Demodex (Demodectic Mange) – zoonotic
Demodex is a tiny mite that causes a skin disease. These mites live in the hair follicles of any/all mammals. Transmission occurs through prolonged direct contact, such as when a pup is suckling its mother. Demodectic infection is usually subclinical. If signs develop, they consist of either dry alopecia (hair loss) and thickened skin (squamous type) or red pustules, abscesses, ulcerations, and wrinkled skin (pustular type).
Diagnosis is made by taking deep skin scrapings and inspecting them microscopically for the presence of the mites. Recovery is usually spontaneous, so it’s usually not treated. This probably doesn't occur in Nicaragua because they’re so sick, so topical treatment with acaricides is probably suggested.
Ectoparasites - fleas, ticks, yeast
Ectoparasites are parasites that live outside the body.
Fleas live on the skin of their host, where they lay eggs and take blood meals. The eggs fall off the host, where they hatch into larvae that survive of the adults feces until they build a cocoon and mature into an adult, and then find their own to infect.
Clinical signs are typically only scratching. However, some animals have allergies, which results in dermatitis and pruritis.
Ticks live on the skin of their host.
Diagnosis is made by visually observing the parasite on the host. Treatment is with insecticides such as fipronil, imidacloprid, lufenuron.
Although the ectoparasites themselves may not cause much pathology, they often act as vectors to transmit other diseases, such as the ones previously discussed.
Yeast is a fungal, opportunistic pathogen. It is normally found on the mucosal surfaces of animals, but can cause diseases in immunosuppressed or sick animals.
Signs: Cutaneous lesions are usually white, scabby masses
Diagnosis is made by taking skin scrapings and microscopic surveillance. Treatment is Nystatin ointment or topical application of amphotericin B or 1% iodine solution.
Canine Distemper
Because the animals of Ometépe are not vaccinated, the occasional suspected case of canine distemper is seen. This disease first presents with a 1-3 day fever with concurrent suppression of white blood cells. Thick, cloudy ocular-nasal discharge, depression, loss of appetite, and diarrhea are common. Some dogs develop thickened skin on the pads and nose. If the animal survives the inital disease course, nervous system symptoms may develop. These symptoms run from localized twitching in a muscle group to weakness/paralysis to convulsions/seizures. They may last from 10 days up to several weeks or months. Neurological symptoms may disappear and then return.
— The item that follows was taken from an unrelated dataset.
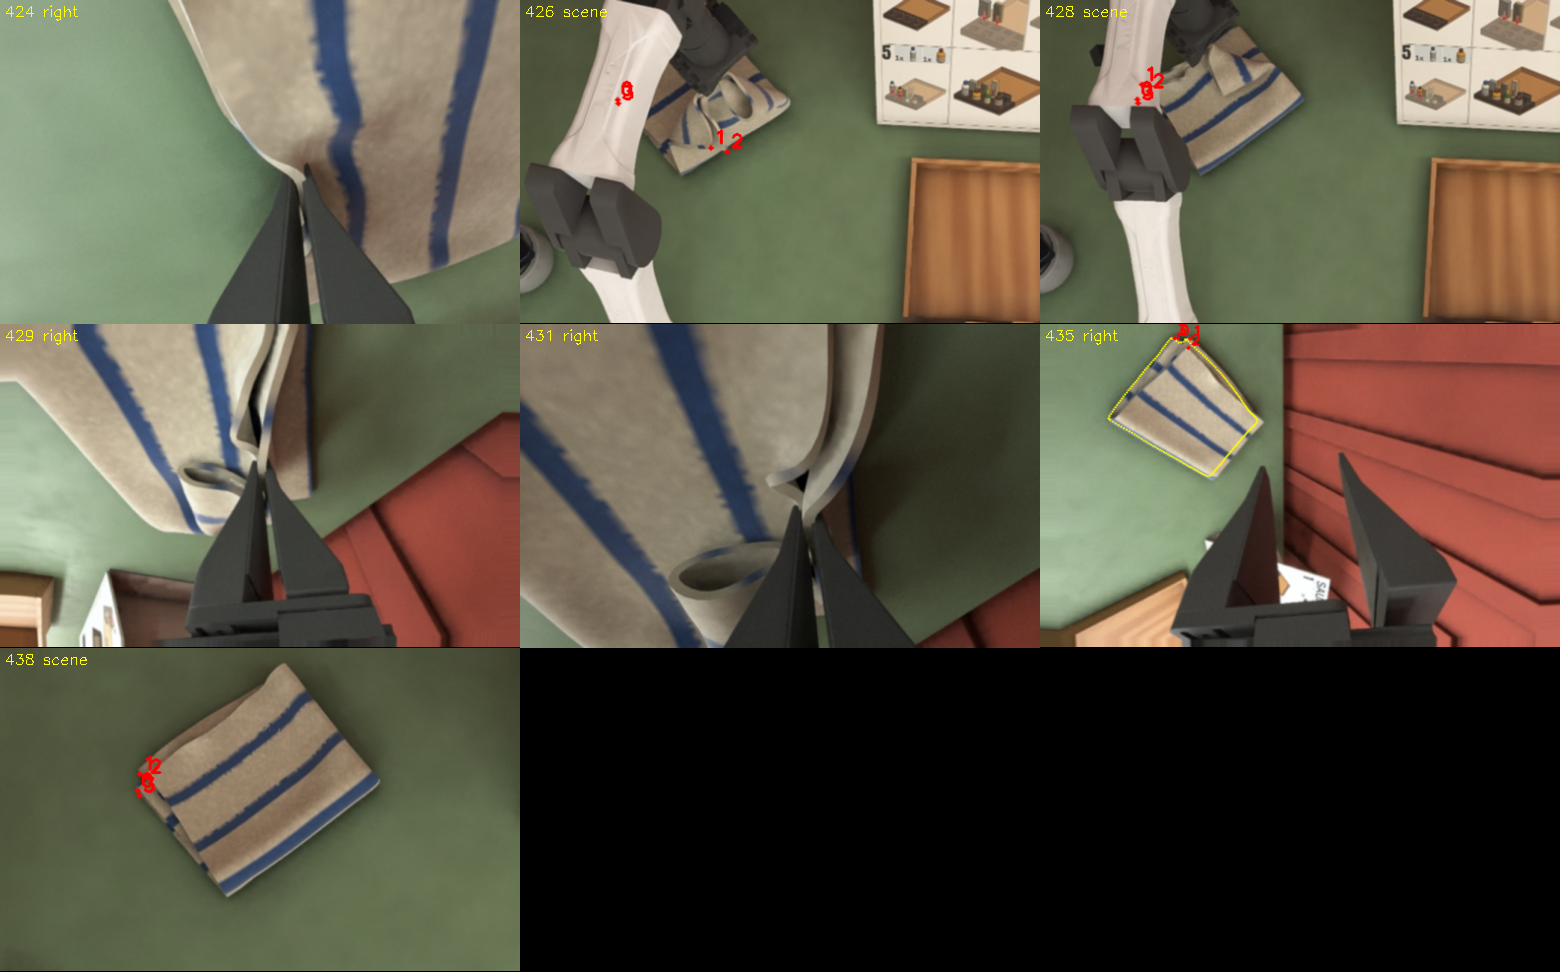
Treatment generally includes antibiotics for secondary bacterial infections, fluids for dehydration, and anticonvulsants and sedatives for nervous manifestations. Many animals will not respond or recover.
Leptospriosis – ZOONOTIC
The most common transmission of this disease is infected urine contacting mucous membranes, often occurring via contaminated water. The pathogen, Leptospira, localizes in the kidneys and can be shed in urine for months or years. In severe causes, there is sudden onset of weakness, anorexia, vomiting, fever, and mild eye infection. After a few days, the temperature drops and the animal becomes depressed with difficulty breathing and severe thirst. Jaundice may appear as a first symptom or later. Abdominal pain, bloody urine, and urine casts result form kidney infection. Bloody vomiting and diarrhea are common. Chronic kidney disease and infection can result. Mortality is rarely over 10%.
Treatment is with penicillin for symptomatic patients, and tetracycline derivatives or fluorouquinolones for carriers, although diagnosis is likely limited in Nicaragua. Additional treatments are symptomatic (fluids for dehydration, etc.)